Ahmet Altan, Süddeutsche Zeitung gazetesi için Cumhuriyet’in 100’üncü yılını yazdı: “Bir cumhuriyetin başarılı olması için aynı zamanda demokratik olması gerekir. Türkiye cumhuriyet ama “demokrasisi” yok. Demokrasisi olmayan cumhuriyet “hasta” demektir. Ama bu yeni bir hastalık değil. Türkiye’de cumhuriyet kurulduğundan beri gerçek bir demokrasi olmadı. Demokrasi olmadığı için hukuk da hep sakattı. Benim babam da elli yıl önce yazdığı yazılardan ötürü tutuklanıp hapis yattı. Bugünkü yönetim Türkiye’yi hastalandırmadı, “eski ve kronik” bir hastalığı akut hale getirdi. Hastalık bir anlamda metastaz yapıp bütün bünyeyi sardı. Onun için Türkiye’de sancı ve çekilen acılar arttı.”
Cumhuriyet’in 100’üncü yıldönümü için Erdoğan’ın sosyal medya hesaplarından paylaşılan kutlama mesajındaki fotoğrafın hikayesini Gülse Birsel yazmıştı: “1990’ların başında babam bu fotoğrafı evde buluyor! Resimdeki kuzeni Kamil Kabalak’ın oğlu Hasan Kabalak’a, Ankara’ya yolluyor. Onlar da Genelkurmay Başkanlığı’nın arşivine gönderiyorlar. Fakat arşive yanlışlıkla Ankara’da 1929’da çekilmiş diye kaydediliyor.”

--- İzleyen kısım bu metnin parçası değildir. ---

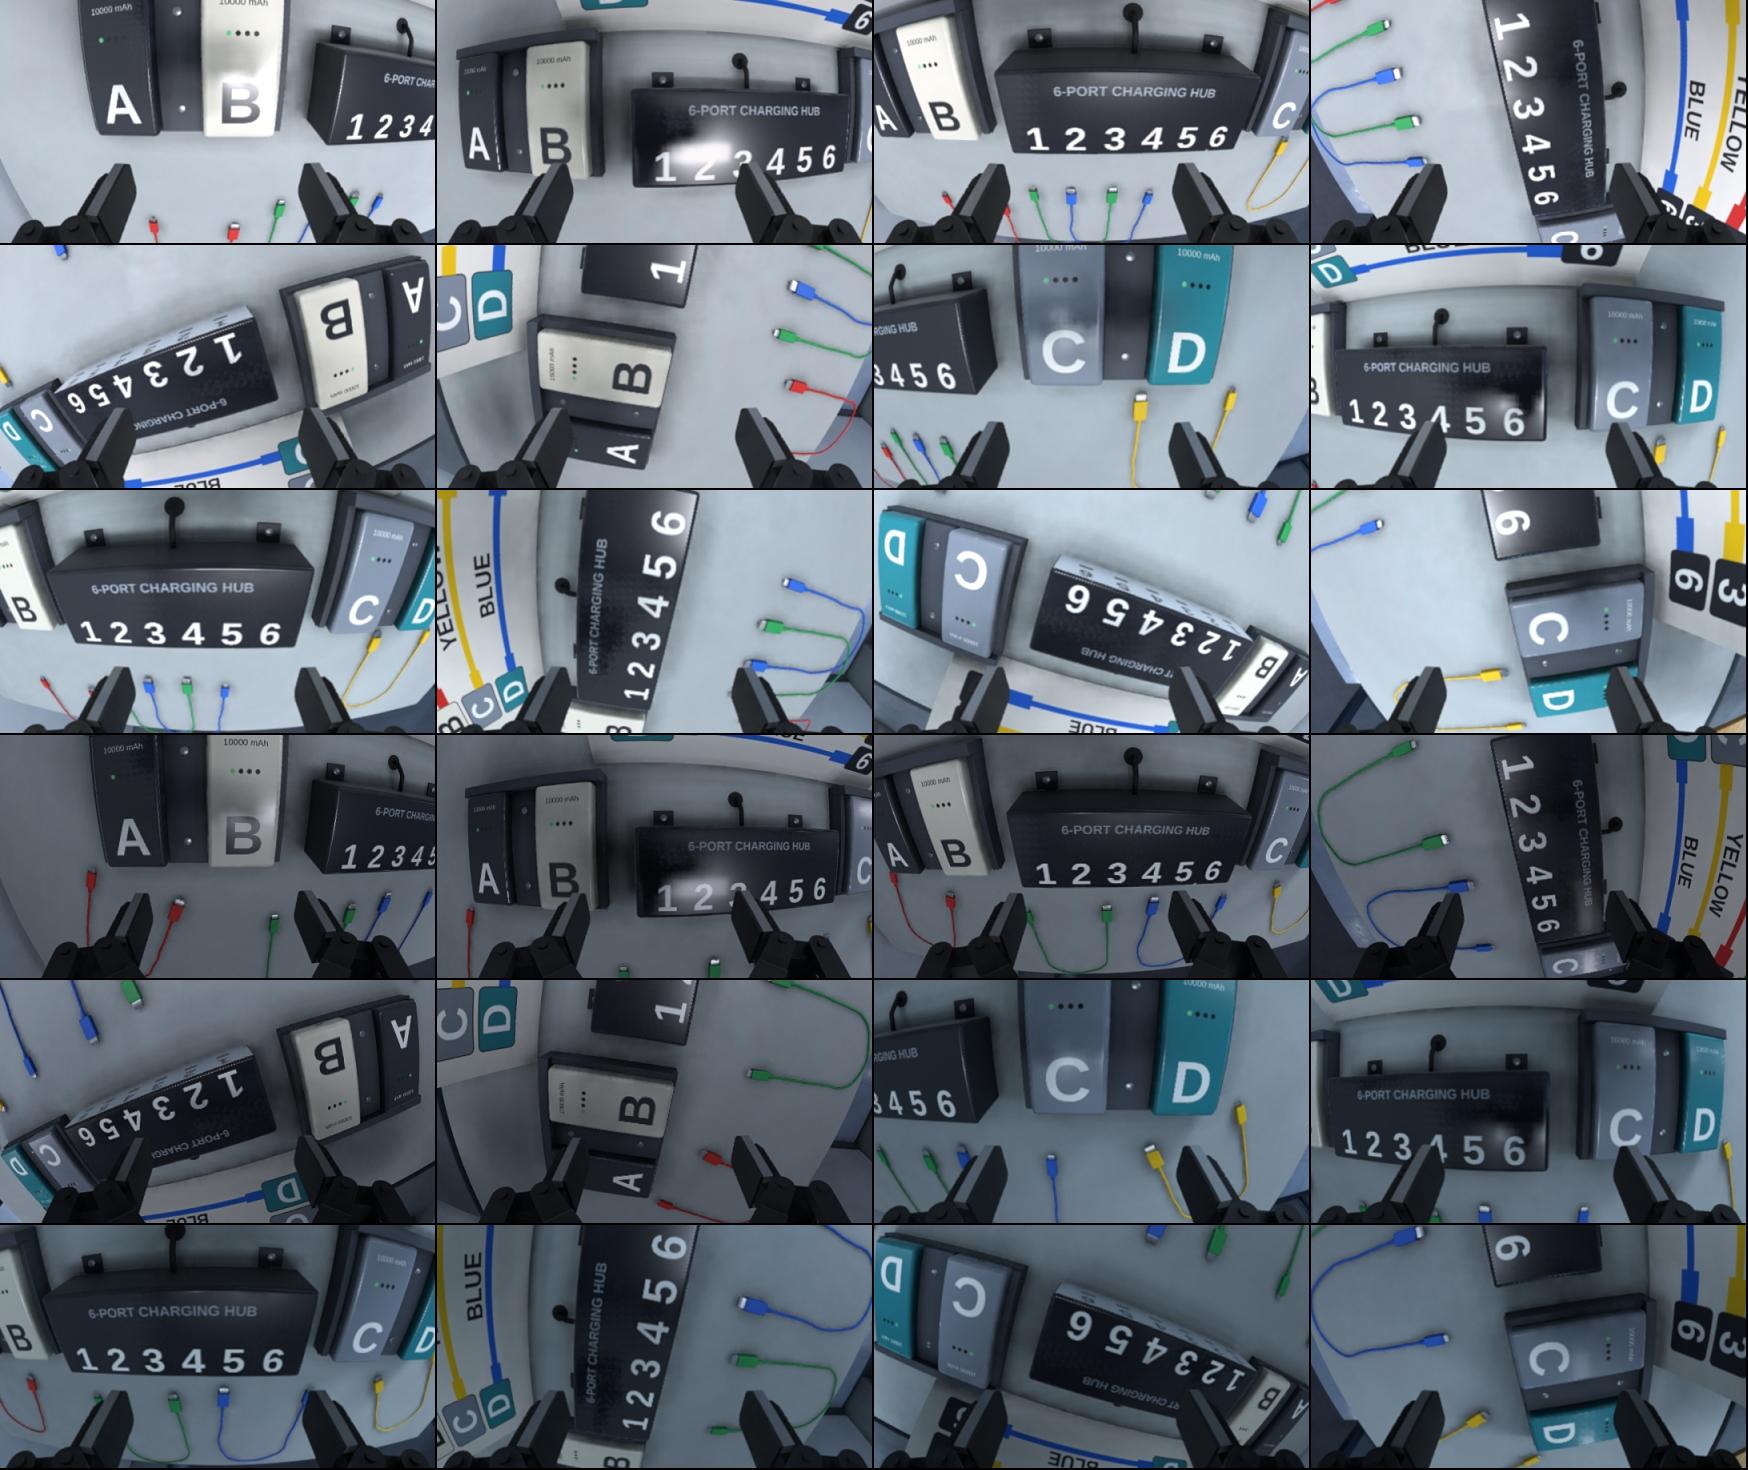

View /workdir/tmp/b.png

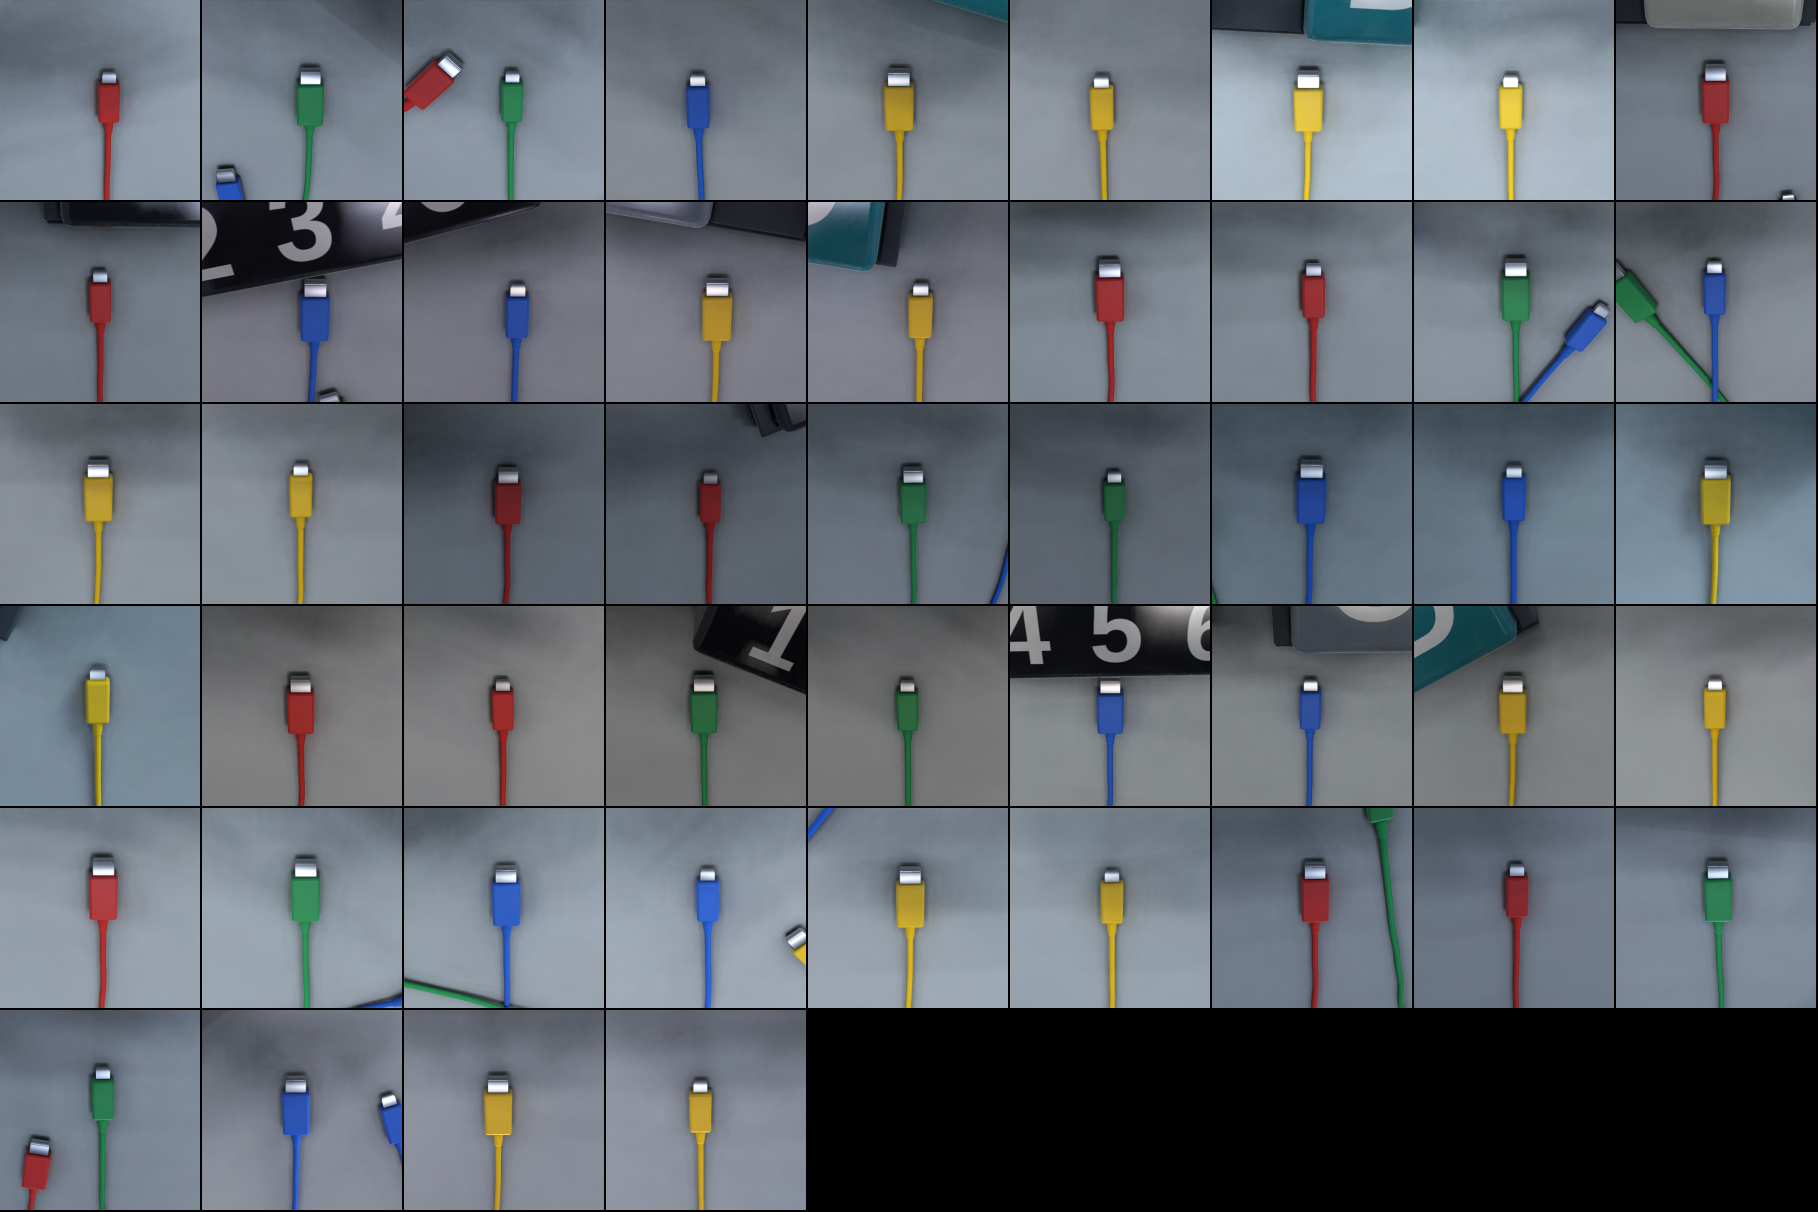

Cumhuriyet 100 yaşında. Peki, 29 Ekim 1923’de Cumhuriyet nasıl ilan edilmişti. İpek Çalışlar, “Mustafa Kemal Atatürk: Mücadelesi ve Özel Hayatı” kitabında öncesi ve sonrası ile Cumhuriyet tartışmasını yazmıştı: “Latife, sözüne değer verilen isimlerin nabzını yokladı. Eski Dışişleri Bakanı Yusuf Kemal’i köşke davet etti, cumhurbaşkanlığı konusunu açtı. “Nasıl kabul eder millet bunu? Cumhurreisliğini hoş görür mü?” diye sordu. Yusuf Kemal onu rahatlattı. “Hiçbir mahzur yoktur. Unvan değişti, başka bir şey yok” dedi. Görüşmenin sonuna doğru yanlarına gelen Gazi de sohbete katıldı. “Yok canım benden vazgeçin, ben başvekil olayım da çalışayım. Mücadele edeyim. Fevzi Paşa’yı cumhurreisi yapalım...” diye itiraz etti. Yusuf Kemal Bey “Hayalatla uğraşmayalım paşam” cevabını verdi. Ağır nezle olan Mustafa Kemal’e, berbat bir diş ağrısı musallat olmuştu. Büyük bir gayretle kalktı giyindi, İstiklal Madalyası’nı taktı, öğleden sonra Meclis’e geldi ve kürsüye çıktı…Anayasa değişikliği için gerekli kanun teklifinin hazırlığı uzayınca Mustafa Kemal’in neşesi kaçtı: “Canım arkadaşlar niçin bu kadar uzatıyorlar?”” Mustafa Kemal yüz elli sekiz oyla cumhurbaşkanı seçildi. Kırk iki yaşındaydı.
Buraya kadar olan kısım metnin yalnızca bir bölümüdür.